What these guys were trying to do, in the '30s, was to bend national policy in a direction that favored them, and to win votes to do it, by appealing to, well... the whole Liberty League menagerie, but let's just focus on the racists, because there were, and still regrettably are, quite a few of them.

The Liberty League was trying, in effect, to get racists to vote Republican in the 1940 presidential election. And there is a very good reason that that was not likely to happen, which has absolutely nothing to do with the ineffable wisdom of the American electorate: since the end of Reconstruction, decades ago already at this point, American racists had gotten everything they could reasonably want out of the Democrats. Republican Theodore Roosevelt's appointment of a female black postmaster had been a cause celebre of his administration; Democrat Woodrow Wilson, by contrast, segregated the entire national postal service.

What's happened over the decades since is that the Democrats got a belated case of conscience which drove the racists out of their ranks -- Democratic Senator Strom Thurmond moved first into the effectively pro-lynching "Dixiecrat" splinter group, which ran him as a presidential candidate, and then into the arms of the Republicans, where Thurmond finished his career, and where the heirs of the funders of the Liberty League, like Richard Mellon Scaife, now have the alliance their fathers and grandfathers dreamed of. And as much as Republicans like to talk about the dependance of the current Democratic Party on the black vote, there's also a story to be told about their own dependance on racists. There's a reason that Haley Barbour, Republican governor of Mississippi and former RNC big shot, hangs out with the Council of Conservative Citizens -- if you don't know what they stand for, a little time on their web site will let you figure it all out.

In short, the election of Roosevelt may have had a lot less to do with the ineffable wisdom of the voters, than with, at best, some rather nasty coalition building on the part of the Democrats, and at worst dumb luck.

Which is kind of disturbing right around now. Now, when the Chinese Communists can criticize American human rights abuses with a straight face. Now, when someone inside the Administration is apparently saying that what we really need now is a war of conquest over all Arabia:

Killing in large numbers is not enough to defeat our Muslim foes. With killing must come a Sherman-like razing of infrastructure. Roads and irrigation systems; bridges, power plants, and crops in the field; fertilizer plants and grain mills--all these and more will need to be destroyed to deny the enemy its support base. -- [S]uch actions will yield large civilian casualties, displaced populations, and refugee flows. Again, this sort of bloody-mindedness is neither admirable nor desirable, but it will remain America's only option so long as she stands by her failed policies toward the Muslim world.

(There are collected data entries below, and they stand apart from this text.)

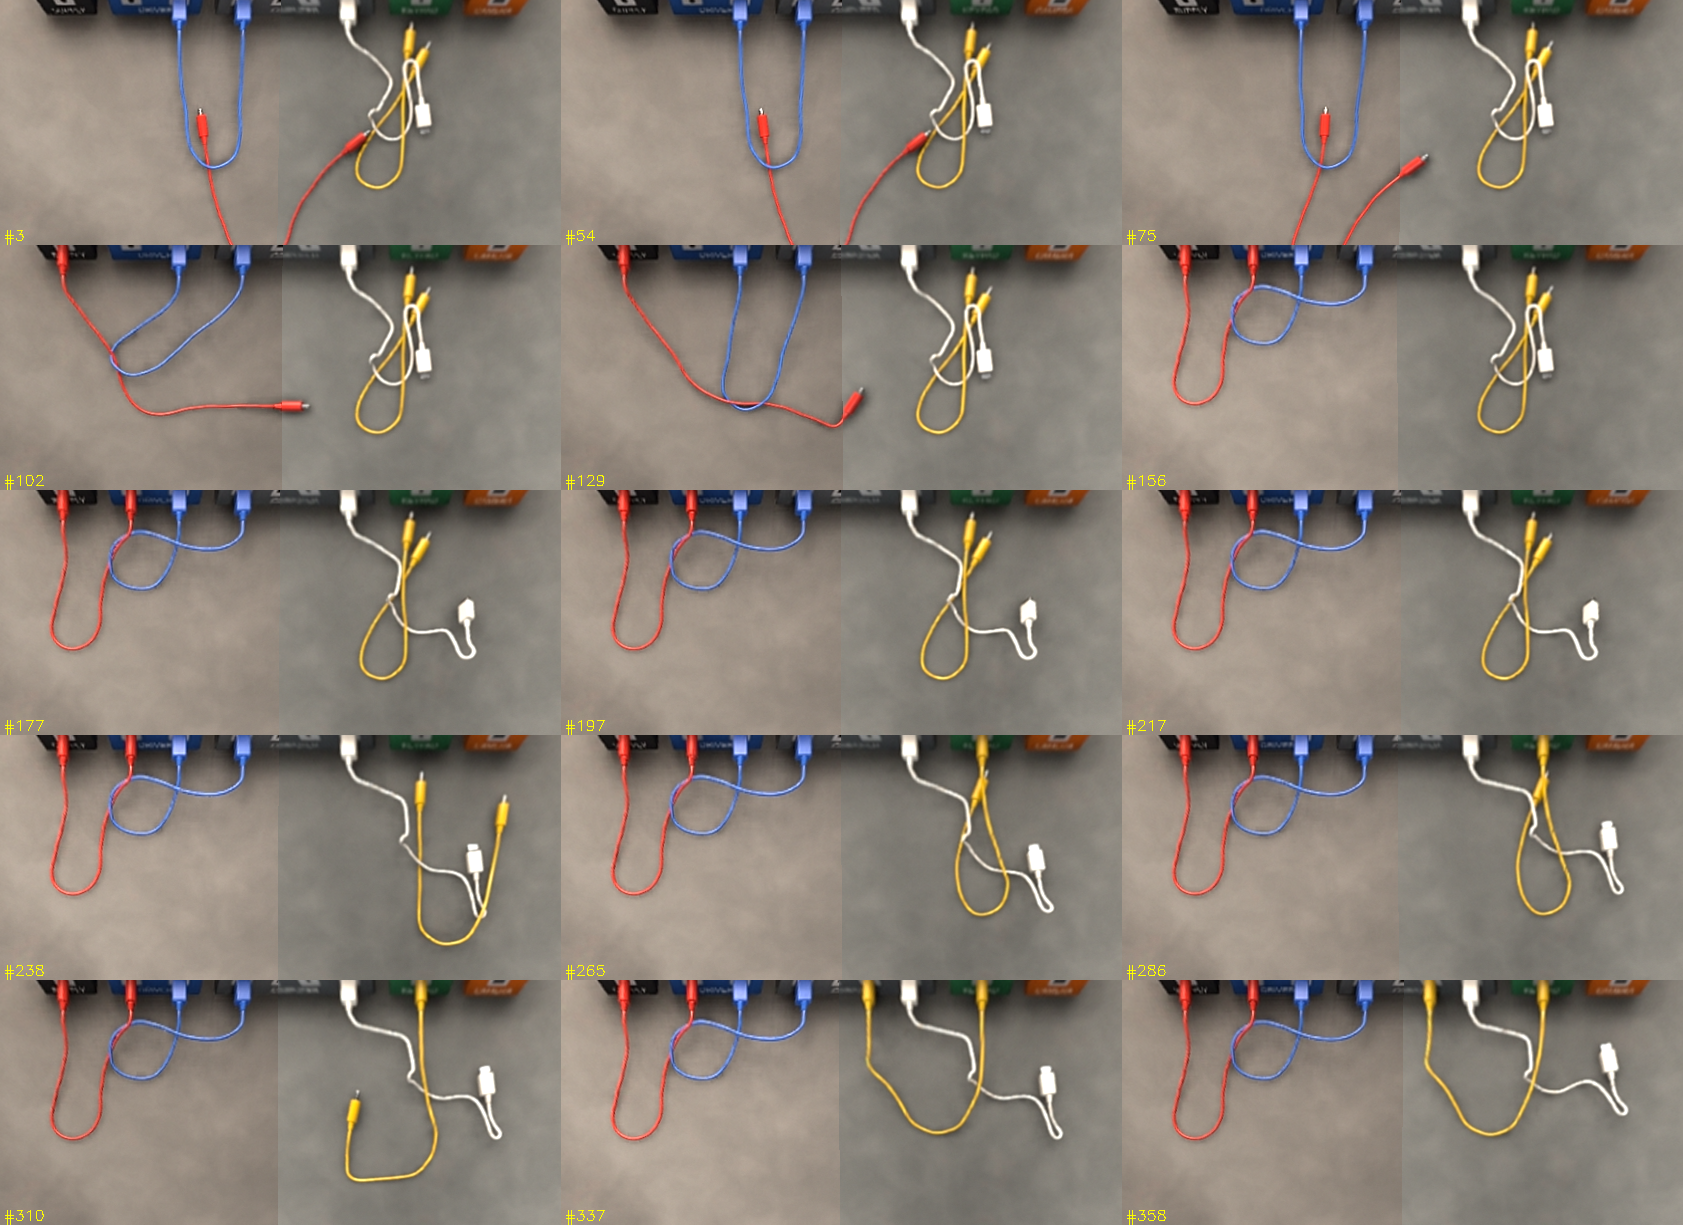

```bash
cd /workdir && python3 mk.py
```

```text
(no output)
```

(Crikey. Has this guy noticed that the effect of the war, thus far, is to create training grounds for the terrorists? Is he aware that there are more than a billion Muslims, and that the Muslim population, and for that matter, Muslim resistance groups, are found not just in the Arab world, but in places as far flung as Indonesia and the Philipines? Does he expect the governments of Muslim states, and states like India with large Muslim populations, who are already out in the streets, to just stand idly by while we do all this? Has he forgotten that at least one Muslim state -- Pakistan -- has nukes? Engaging these folks in a genuine democratic process is not a foolproof recipe for success, by any means, but it has worked in the past. And the victory in arms sought by "anonymous" could only be Pyrrhic -- and the whole planet would be the pyre. Enough).

In the 1930s, it seems to me, we got kinda lucky with our national leadership. I do hope our luck's not running out.

China link via Sisyphus Shrugged; Thurmond sample ballot via Atrios

1 Comments:

Anonymous Anonymous said...

Just a detail :
"the French, having allowed Hitler to retake Alsace-Lorraine with barely a protest"

No, I think you meant "having allowed the remilitarization of the Ruhr region".

Alsace-Lorraine was annexed only after the Maginot Line had crumbled in 40.